The container shown in Fig. 1 consists of a sleeve, generally designated 1, in which an ejection piston 2 is axially displaceably mounted. The sleeve 1 has a discharge opening 1a at a sleeve end. The discharge opening 1a is closed by a destructible membrane 1b. A thread 1c arranged at the discharge opening 1aa serves to screw on a discharge nozzle. A mass 3 to be dispensed is arranged in the cavity formed by the sleeve 1 and the squeezing piston 2. Before the start of the dispensing process, the membrane 1b is destroyed. The sleeve end opposite the discharge opening 1 a is closed by the ejection piston 2. A sealing ring 4 is inserted between the squeezing piston 2 and the sleeve 1. The sealing ring 4 is conically tapered on the outside in the pressing direction. With this design, the sleeve wall is pressed radially outwards. The sealing ring 4 lies against a stop shoulder 1d of the sleeve 1. When the ejection piston 2 is pushed forward, the sealing ring 4 is retained by the stop shoulder 1d. The displacement resistance of the squeezing piston 2 is thus influenced by the sealing ring 4 only at the beginning of the squeezing process.

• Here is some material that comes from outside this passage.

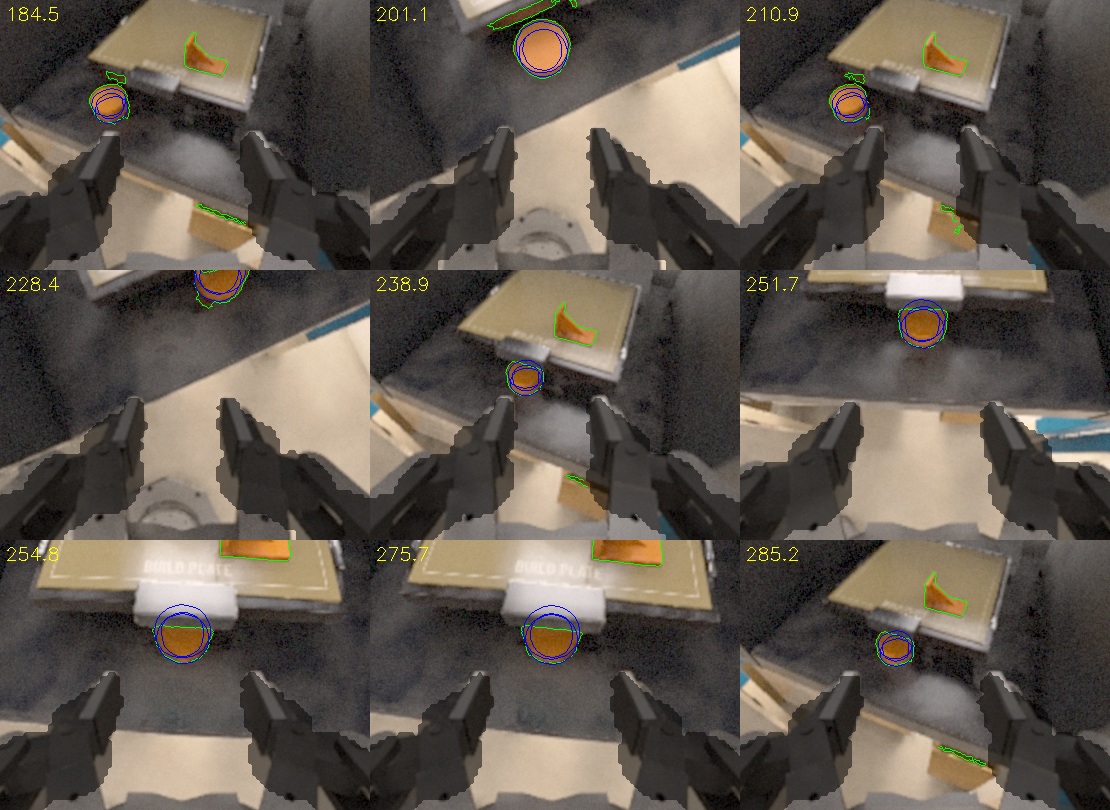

So that the displacement resistance of the squeezing piston 2 does not become too great, it is advantageous if the sealing ring is removed at the beginning of the squeezing process. For this purpose, the embodiment shown in FIG. 2 of a sealing ring denoted overall by 5 shows a tab 5a connected to the sealing ring 5. The sealing ring 5 can thus be removed simply by pulling on the tab 5a. As a result, the displacement resistance of the squeeze-out piston 2 remains constant from the start in the sleeve designated overall by 1. The sealing ring 5 is also pressed until it comes up against a stop shoulder 1 d of the sleeve 1 between the squeezing piston 2 and the sleeve 1.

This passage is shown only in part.